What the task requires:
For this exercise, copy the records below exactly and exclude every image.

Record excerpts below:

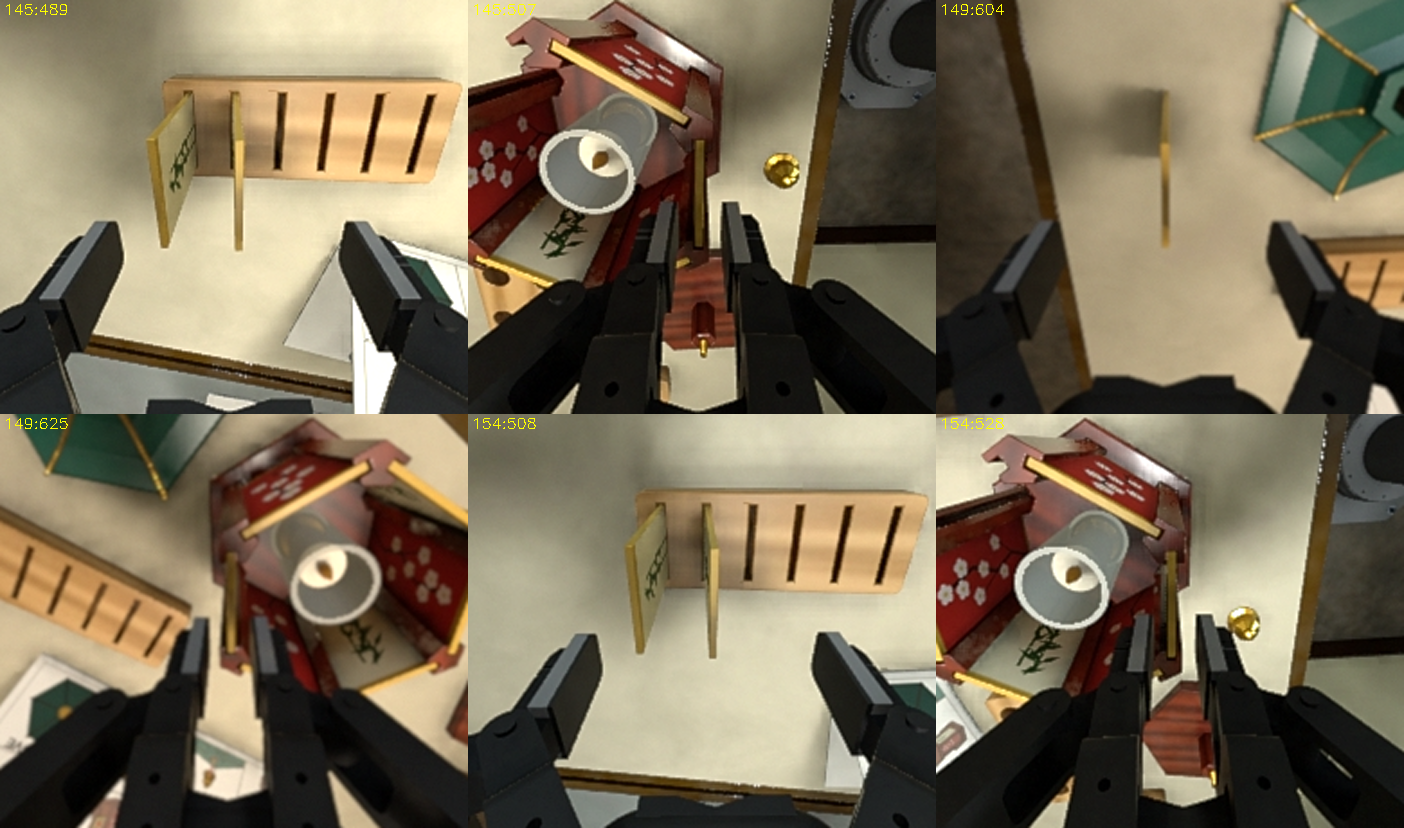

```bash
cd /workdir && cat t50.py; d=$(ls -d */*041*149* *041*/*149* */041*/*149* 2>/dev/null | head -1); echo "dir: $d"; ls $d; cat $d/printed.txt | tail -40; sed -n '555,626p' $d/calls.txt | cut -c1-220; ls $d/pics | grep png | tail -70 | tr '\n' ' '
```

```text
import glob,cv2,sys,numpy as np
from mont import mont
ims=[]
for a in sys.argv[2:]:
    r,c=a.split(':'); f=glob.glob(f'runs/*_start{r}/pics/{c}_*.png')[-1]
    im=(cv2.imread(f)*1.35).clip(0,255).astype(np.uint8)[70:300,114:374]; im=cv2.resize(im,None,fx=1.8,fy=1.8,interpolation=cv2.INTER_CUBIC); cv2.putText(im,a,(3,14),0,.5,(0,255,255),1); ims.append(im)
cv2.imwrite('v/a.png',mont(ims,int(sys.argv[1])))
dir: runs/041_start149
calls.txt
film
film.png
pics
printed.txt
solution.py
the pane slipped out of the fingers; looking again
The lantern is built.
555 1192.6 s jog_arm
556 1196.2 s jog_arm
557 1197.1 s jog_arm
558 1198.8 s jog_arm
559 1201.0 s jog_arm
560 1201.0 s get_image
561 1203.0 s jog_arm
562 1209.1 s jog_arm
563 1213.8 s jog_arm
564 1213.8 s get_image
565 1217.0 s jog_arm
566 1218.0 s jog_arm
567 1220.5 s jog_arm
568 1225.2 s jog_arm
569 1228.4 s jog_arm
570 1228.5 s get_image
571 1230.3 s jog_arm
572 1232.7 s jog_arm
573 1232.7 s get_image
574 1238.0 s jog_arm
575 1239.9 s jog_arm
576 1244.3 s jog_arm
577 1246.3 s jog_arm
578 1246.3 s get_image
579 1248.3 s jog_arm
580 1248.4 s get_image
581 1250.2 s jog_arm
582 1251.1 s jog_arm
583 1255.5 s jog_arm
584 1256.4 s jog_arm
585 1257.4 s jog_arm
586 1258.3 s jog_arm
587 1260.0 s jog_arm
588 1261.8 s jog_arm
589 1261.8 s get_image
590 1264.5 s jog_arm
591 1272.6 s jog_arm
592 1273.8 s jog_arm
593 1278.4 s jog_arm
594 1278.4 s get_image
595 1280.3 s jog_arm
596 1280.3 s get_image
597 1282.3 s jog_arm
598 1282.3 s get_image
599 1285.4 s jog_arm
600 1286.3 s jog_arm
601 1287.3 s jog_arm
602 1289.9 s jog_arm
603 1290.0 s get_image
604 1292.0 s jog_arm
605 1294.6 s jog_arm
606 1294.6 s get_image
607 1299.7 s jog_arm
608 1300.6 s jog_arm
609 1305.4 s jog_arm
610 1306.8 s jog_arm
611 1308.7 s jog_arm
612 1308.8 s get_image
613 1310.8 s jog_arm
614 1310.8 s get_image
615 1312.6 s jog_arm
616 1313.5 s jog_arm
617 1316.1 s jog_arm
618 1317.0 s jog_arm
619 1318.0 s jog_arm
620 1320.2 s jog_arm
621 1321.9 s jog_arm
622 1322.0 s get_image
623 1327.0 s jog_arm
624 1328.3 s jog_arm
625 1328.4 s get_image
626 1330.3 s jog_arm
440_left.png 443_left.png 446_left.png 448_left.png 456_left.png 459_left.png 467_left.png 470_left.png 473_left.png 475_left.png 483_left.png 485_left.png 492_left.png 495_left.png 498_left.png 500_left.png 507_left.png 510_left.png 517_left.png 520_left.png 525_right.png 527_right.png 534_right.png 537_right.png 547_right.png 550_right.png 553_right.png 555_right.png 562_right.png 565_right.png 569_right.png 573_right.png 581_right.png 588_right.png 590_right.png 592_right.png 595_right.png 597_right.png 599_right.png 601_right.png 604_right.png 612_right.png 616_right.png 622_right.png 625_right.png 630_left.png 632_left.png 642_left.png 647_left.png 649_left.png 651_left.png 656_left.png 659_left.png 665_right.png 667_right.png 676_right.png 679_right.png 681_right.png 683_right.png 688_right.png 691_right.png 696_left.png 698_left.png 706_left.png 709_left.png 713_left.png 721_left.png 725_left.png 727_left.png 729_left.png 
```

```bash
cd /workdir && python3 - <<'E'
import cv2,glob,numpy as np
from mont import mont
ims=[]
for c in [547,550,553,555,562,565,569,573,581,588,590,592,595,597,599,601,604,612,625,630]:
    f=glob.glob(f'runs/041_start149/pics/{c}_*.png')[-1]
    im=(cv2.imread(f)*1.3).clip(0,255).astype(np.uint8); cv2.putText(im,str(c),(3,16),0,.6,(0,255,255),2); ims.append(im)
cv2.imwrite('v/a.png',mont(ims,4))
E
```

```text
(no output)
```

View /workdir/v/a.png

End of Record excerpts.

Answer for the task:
```bash
cd /workdir && cat t50.py; d=$(ls -d */*041*149* *041*/*149* */041*/*149* 2>/dev/null | head -1); echo "dir: $d"; ls $d; cat $d/printed.txt | tail -40; sed -n '555,626p' $d/calls.txt | cut -c1-220; ls $d/pics | grep png | tail -70 | tr '\n' ' '
```

```text
import glob,cv2,sys,numpy as np
from mont import mont
ims=[]
for a in sys.argv[2:]:
    r,c=a.split(':'); f=glob.glob(f'runs/*_start{r}/pics/{c}_*.png')[-1]
    im=(cv2.imread(f)*1.35).clip(0,255).astype(np.uint8)[70:300,114:374]; im=cv2.resize(im,None,fx=1.8,fy=1.8,interpolation=cv2.INTER_CUBIC); cv2.putText(im,a,(3,14),0,.5,(0,255,255),1); ims.append(im)
cv2.imwrite('v/a.png',mont(ims,int(sys.argv[1])))
dir: runs/041_start149
calls.txt
film
film.png
pics
printed.txt
solution.py
the pane slipped out of the fingers; looking again
The lantern is built.
555 1192.6 s jog_arm
556 1196.2 s jog_arm
557 1197.1 s jog_arm
558 1198.8 s jog_arm
559 1201.0 s jog_arm
560 1201.0 s get_image
561 1203.0 s jog_arm
562 1209.1 s jog_arm
563 1213.8 s jog_arm
564 1213.8 s get_image
565 1217.0 s jog_arm
566 1218.0 s jog_arm
567 1220.5 s jog_arm
568 1225.2 s jog_arm
569 1228.4 s jog_arm
570 1228.5 s get_image
571 1230.3 s jog_arm
572 1232.7 s jog_arm
573 1232.7 s get_image
574 1238.0 s jog_arm
575 1239.9 s jog_arm
576 1244.3 s jog_arm
577 1246.3 s jog_arm
578 1246.3 s get_image
579 1248.3 s jog_arm
580 1248.4 s get_image
581 1250.2 s jog_arm
582 1251.1 s jog_arm
583 1255.5 s jog_arm
584 1256.4 s jog_arm
585 1257.4 s jog_arm
586 1258.3 s jog_arm
587 1260.0 s jog_arm
588 1261.8 s jog_arm
589 1261.8 s get_image
590 1264.5 s jog_arm
591 1272.6 s jog_arm
592 1273.8 s jog_arm
593 1278.4 s jog_arm
594 1278.4 s get_image
595 1280.3 s jog_arm
596 1280.3 s get_image
597 1282.3 s jog_arm
598 1282.3 s get_image
599 1285.4 s jog_arm
600 1286.3 s jog_arm
601 1287.3 s jog_arm
602 1289.9 s jog_arm
603 1290.0 s get_image
604 1292.0 s jog_arm
605 1294.6 s jog_arm
606 1294.6 s get_image
607 1299.7 s jog_arm
608 1300.6 s jog_arm
609 1305.4 s jog_arm
610 1306.8 s jog_arm
611 1308.7 s jog_arm
612 1308.8 s get_image
613 1310.8 s jog_arm
614 1310.8 s get_image
615 1312.6 s jog_arm
616 1313.5 s jog_arm
617 1316.1 s jog_arm
618 1317.0 s jog_arm
619 1318.0 s jog_arm
620 1320.2 s jog_arm
621 1321.9 s jog_arm
622 1322.0 s get_image
623 1327.0 s jog_arm
624 1328.3 s jog_arm
625 1328.4 s get_image
626 1330.3 s jog_arm
440_left.png 443_left.png 446_left.png 448_left.png 456_left.png 459_left.png 467_left.png 470_left.png 473_left.png 475_left.png 483_left.png 485_left.png 492_left.png 495_left.png 498_left.png 500_left.png 507_left.png 510_left.png 517_left.png 520_left.png 525_right.png 527_right.png 534_right.png 537_right.png 547_right.png 550_right.png 553_right.png 555_right.png 562_right.png 565_right.png 569_right.png 573_right.png 581_right.png 588_right.png 590_right.png 592_right.png 595_right.png 597_right.png 599_right.png 601_right.png 604_right.png 612_right.png 616_right.png 622_right.png 625_right.png 630_left.png 632_left.png 642_left.png 647_left.png 649_left.png 651_left.png 656_left.png 659_left.png 665_right.png 667_right.png 676_right.png 679_right.png 681_right.png 683_right.png 688_right.png 691_right.png 696_left.png 698_left.png 706_left.png 709_left.png 713_left.png 721_left.png 725_left.png 727_left.png 729_left.png 
```

```bash
cd /workdir && python3 - <<'E'
import cv2,glob,numpy as np
from mont import mont
ims=[]
for c in [547,550,553,555,562,565,569,573,581,588,590,592,595,597,599,601,604,612,625,630]:
    f=glob.glob(f'runs/041_start149/pics/{c}_*.png')[-1]
    im=(cv2.imread(f)*1.3).clip(0,255).astype(np.uint8); cv2.putText(im,str(c),(3,16),0,.6,(0,255,255),2); ims.append(im)
cv2.imwrite('v/a.png',mont(ims,4))
E
```

```text
(no output)
```

View /workdir/v/a.png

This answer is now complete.